His writing career started to really take shape in 1956, when his stories, poems and articles began appearing in Te Ao Hou, a quarterly published by the Māori Affairs Department. He was also published in Landfall and quarterly Arena.

Habib had a natural ear for dialogue, and it wasn’t long before he got involved in theatre. Around 1976, keen to see more Māori stories on stage, Habib founded the theatre group Te Ika a Māui Players. Though not the first Māori play, Habib's Death of the Land (1976) is probably the earliest to be widely seen. Te Ika a Māui performed it around the country in community halls and marae; it was adapted for radio and for television, and later collected in landmark volume He Reo Hou. The screen adaptation was made independently at Avalon television studios in 1978, using actors from Te Ika a Māui.
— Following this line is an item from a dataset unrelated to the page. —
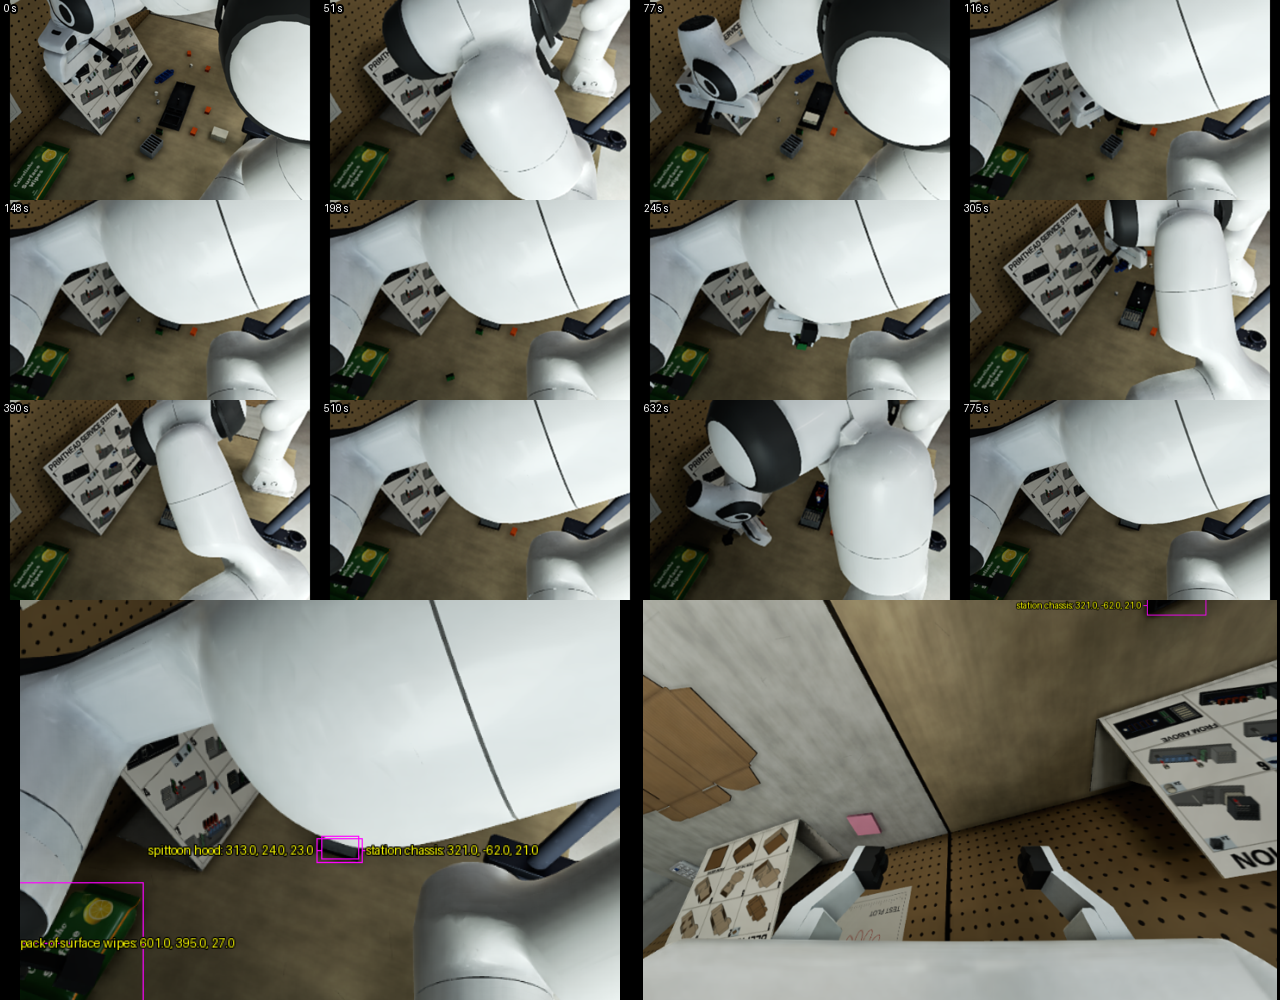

In 1979 Habib became the first Māori to write an original drama specifically for television, when he was commissioned to write The Gathering. In 1983 he explored land ownership with his television series The Protestors, which won him the 1983 Feltex award for best script, and in 1984 Habib was awarded the Katherine Mansfield Menton Fellowship.

His anthology of poetry, The Raw Men, was published by O-a-Tia Publishers in 2006, and in 2013 he was honoured for his lifelong contribution to Māori Arts, at the annual Te Waka Toi awards.